JOHN BRUMMETT: About that veto ...

People out in the public are saying the Legislature acted fraudulently to pass Medicaid expansion last week.

They never have liked seeing sausage made. But I witness a lot of them ingesting it with a biscuit.

Among insiders in the Capitol I'm hearing that people would be calling Mike Beebe a genius if it had happened just this way when he was governor.

And here's what I'm saying: Medicaid expansion is good. It's compelling. It's vital. Dropping it now would have been catastrophic fiscally, economically and humanly. We ought to be grateful for a Republican governor who took ownership of it and passed it at some risk on his wide right flank.

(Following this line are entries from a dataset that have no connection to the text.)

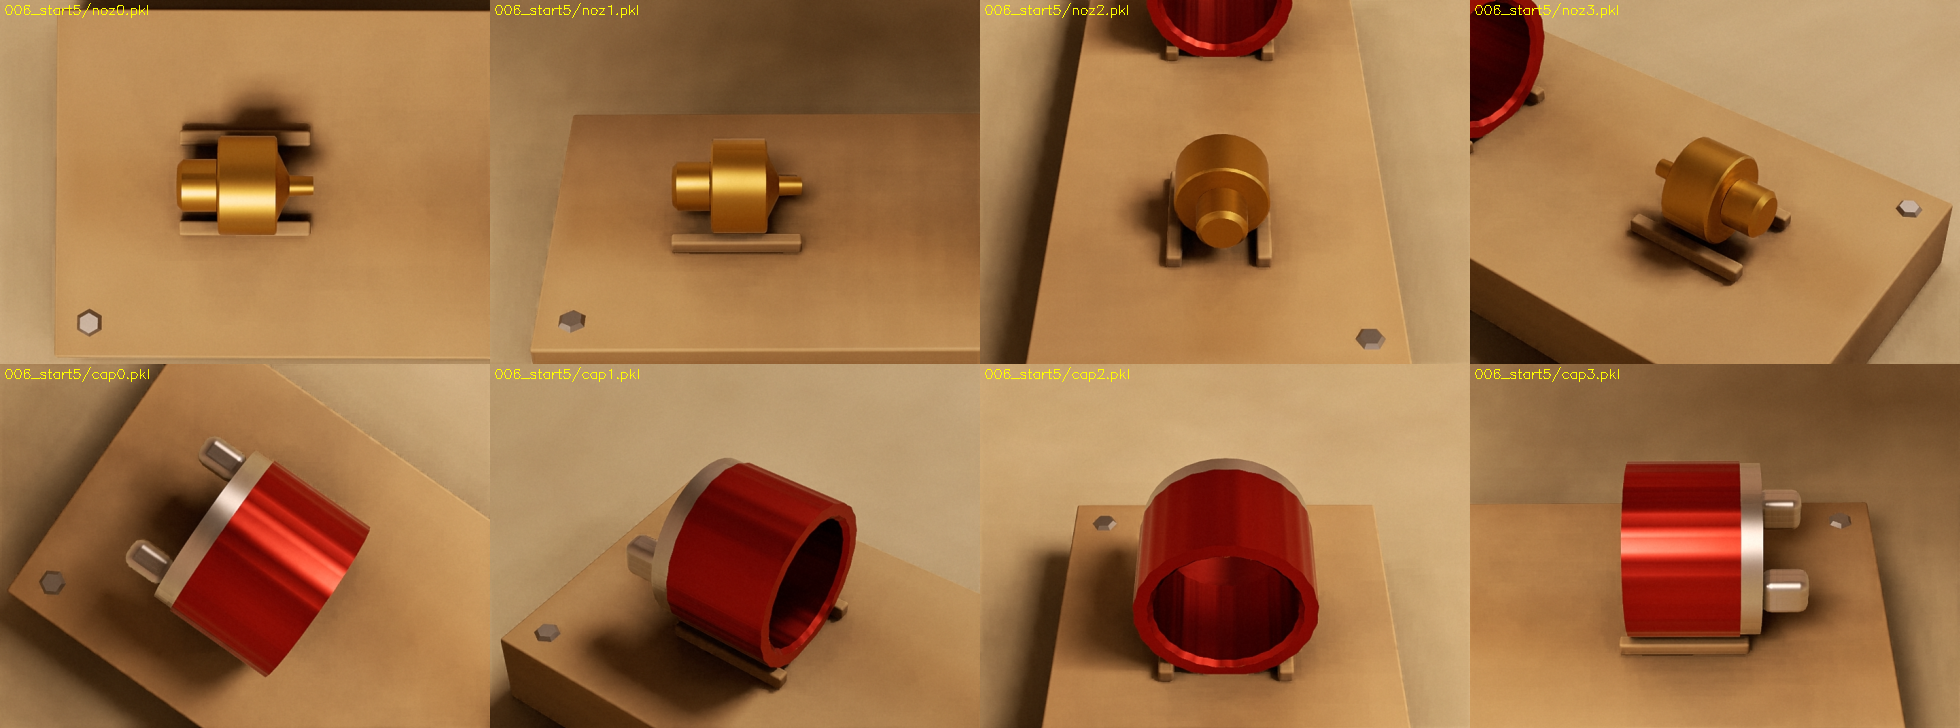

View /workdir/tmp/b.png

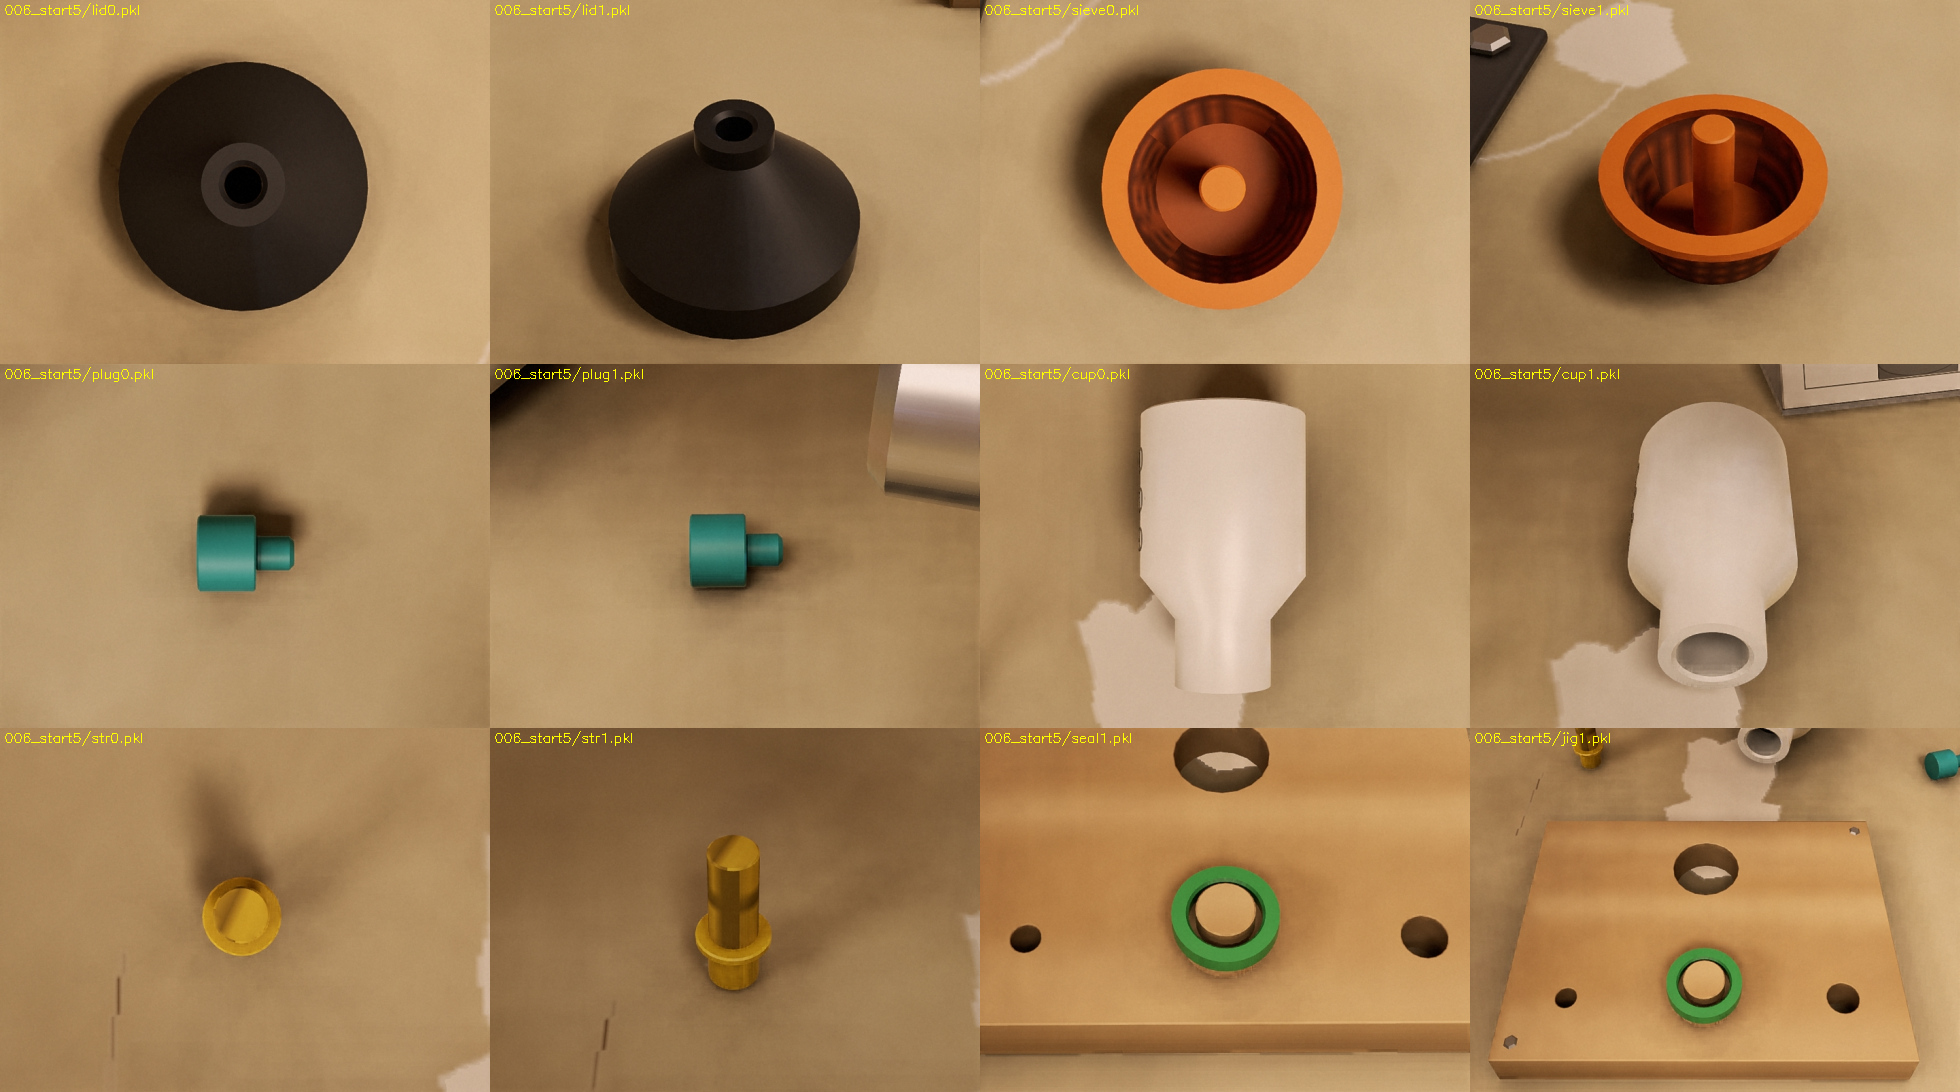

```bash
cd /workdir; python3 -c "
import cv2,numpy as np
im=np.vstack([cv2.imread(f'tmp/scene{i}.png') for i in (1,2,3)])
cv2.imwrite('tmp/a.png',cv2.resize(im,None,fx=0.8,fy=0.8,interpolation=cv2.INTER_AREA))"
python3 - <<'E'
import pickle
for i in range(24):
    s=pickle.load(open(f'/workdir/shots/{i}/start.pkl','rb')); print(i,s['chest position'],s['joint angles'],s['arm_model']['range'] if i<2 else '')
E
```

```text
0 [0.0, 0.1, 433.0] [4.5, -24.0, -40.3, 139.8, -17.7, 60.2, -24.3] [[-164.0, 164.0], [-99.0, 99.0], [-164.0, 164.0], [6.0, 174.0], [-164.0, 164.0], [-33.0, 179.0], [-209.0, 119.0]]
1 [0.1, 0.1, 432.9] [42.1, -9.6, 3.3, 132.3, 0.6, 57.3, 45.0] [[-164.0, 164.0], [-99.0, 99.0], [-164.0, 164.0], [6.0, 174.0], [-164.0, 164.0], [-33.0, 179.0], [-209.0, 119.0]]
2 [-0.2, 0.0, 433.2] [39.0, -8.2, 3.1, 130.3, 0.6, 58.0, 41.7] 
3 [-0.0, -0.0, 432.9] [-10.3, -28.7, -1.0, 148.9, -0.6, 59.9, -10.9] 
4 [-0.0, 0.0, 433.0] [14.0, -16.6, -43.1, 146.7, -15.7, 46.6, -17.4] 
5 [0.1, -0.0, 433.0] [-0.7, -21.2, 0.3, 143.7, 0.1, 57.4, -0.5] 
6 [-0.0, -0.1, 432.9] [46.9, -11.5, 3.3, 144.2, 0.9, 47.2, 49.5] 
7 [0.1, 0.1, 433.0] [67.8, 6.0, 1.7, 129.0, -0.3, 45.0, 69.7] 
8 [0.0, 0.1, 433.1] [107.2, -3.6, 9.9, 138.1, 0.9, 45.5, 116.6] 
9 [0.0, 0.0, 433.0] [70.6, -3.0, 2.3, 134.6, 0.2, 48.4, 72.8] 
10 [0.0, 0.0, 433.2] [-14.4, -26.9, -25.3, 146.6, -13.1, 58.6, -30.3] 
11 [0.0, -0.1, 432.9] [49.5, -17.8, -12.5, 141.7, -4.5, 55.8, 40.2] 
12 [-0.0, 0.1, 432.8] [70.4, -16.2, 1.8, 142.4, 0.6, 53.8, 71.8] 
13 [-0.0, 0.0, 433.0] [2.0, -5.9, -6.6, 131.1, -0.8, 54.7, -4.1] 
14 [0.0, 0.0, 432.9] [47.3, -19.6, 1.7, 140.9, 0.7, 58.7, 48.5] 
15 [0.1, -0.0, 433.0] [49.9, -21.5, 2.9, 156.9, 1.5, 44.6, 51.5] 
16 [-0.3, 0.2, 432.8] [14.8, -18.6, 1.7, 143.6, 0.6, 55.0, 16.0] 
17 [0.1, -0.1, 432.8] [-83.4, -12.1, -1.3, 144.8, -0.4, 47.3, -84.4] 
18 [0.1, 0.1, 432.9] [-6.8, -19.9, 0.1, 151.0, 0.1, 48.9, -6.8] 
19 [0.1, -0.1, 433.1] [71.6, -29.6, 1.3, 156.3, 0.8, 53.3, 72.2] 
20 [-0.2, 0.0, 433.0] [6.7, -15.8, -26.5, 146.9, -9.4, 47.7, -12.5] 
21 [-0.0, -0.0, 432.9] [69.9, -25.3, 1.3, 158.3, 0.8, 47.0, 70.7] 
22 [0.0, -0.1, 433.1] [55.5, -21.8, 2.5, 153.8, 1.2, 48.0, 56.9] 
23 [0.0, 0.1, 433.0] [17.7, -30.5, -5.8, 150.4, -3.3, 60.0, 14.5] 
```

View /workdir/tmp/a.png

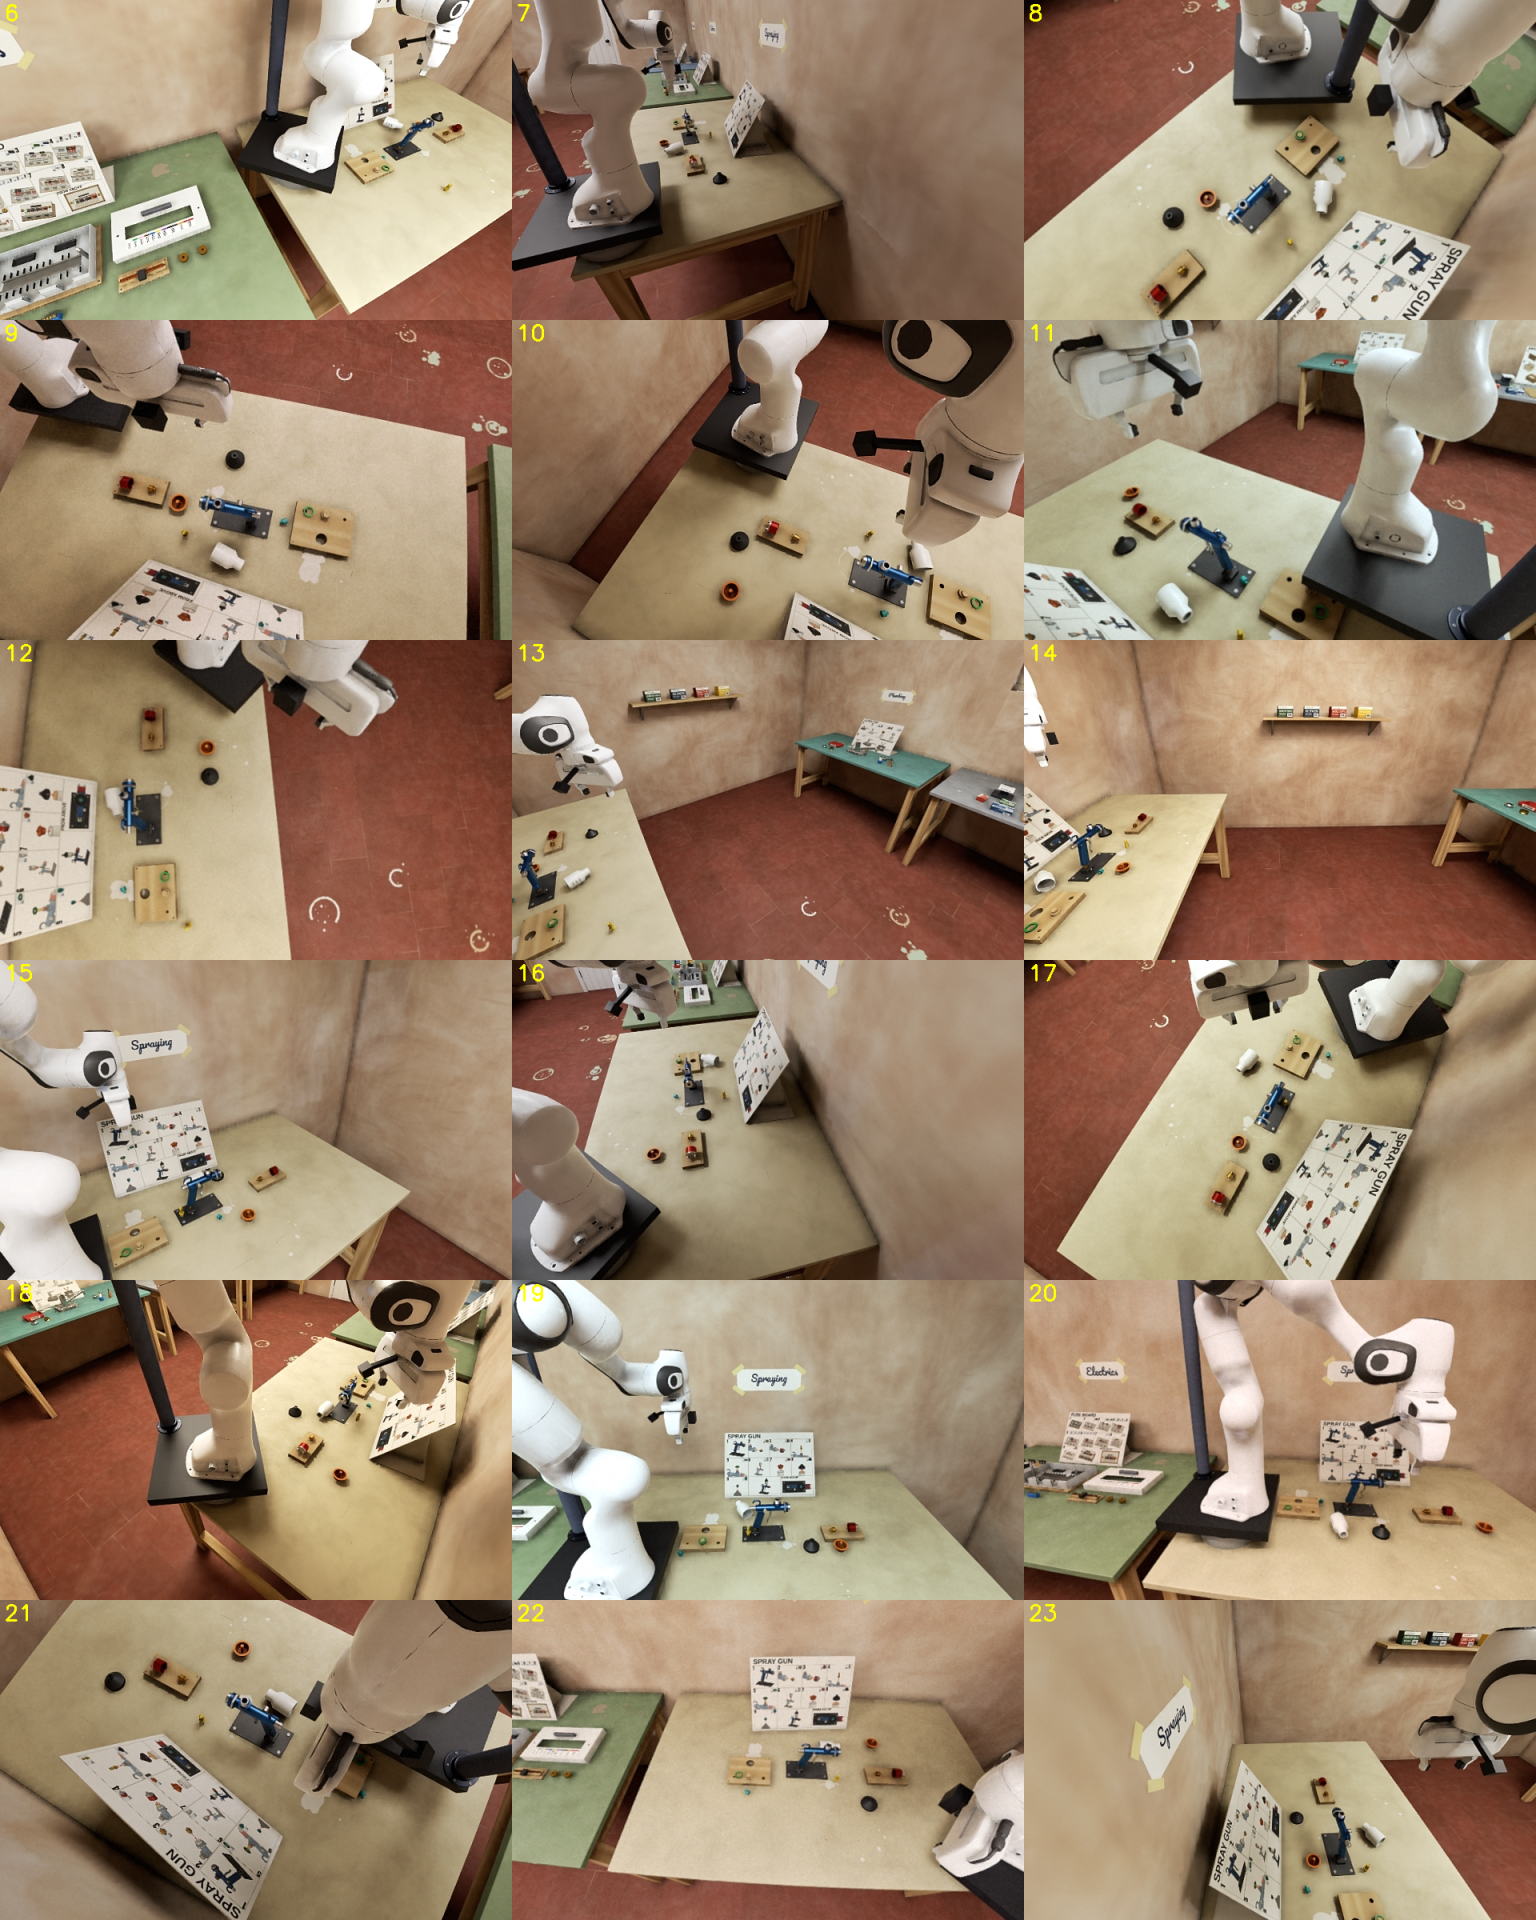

The three-fourths majority requirement to appropriate money is constitutional nonsense and any legitimate way around it is good government, not bad.

The tactic deployed last week was near brilliant, and, eventually and by healthy collaboration, much more legally sound than ... say, your garden-variety Jason Rapert bill or Bob Ballinger bill.

Somebody will sue. Somebody always does.

But I'm picking the state to win.

The gambit was probably sound in the way the Hutchinson administration first offered it, which was to put a line in the appropriation striking the expansion money and then excising that line after passage by a line-item veto. But it was made much better by state Rep. Clarke Tucker of Little Rock, a lawyer and Democrat and apparently a smart guy.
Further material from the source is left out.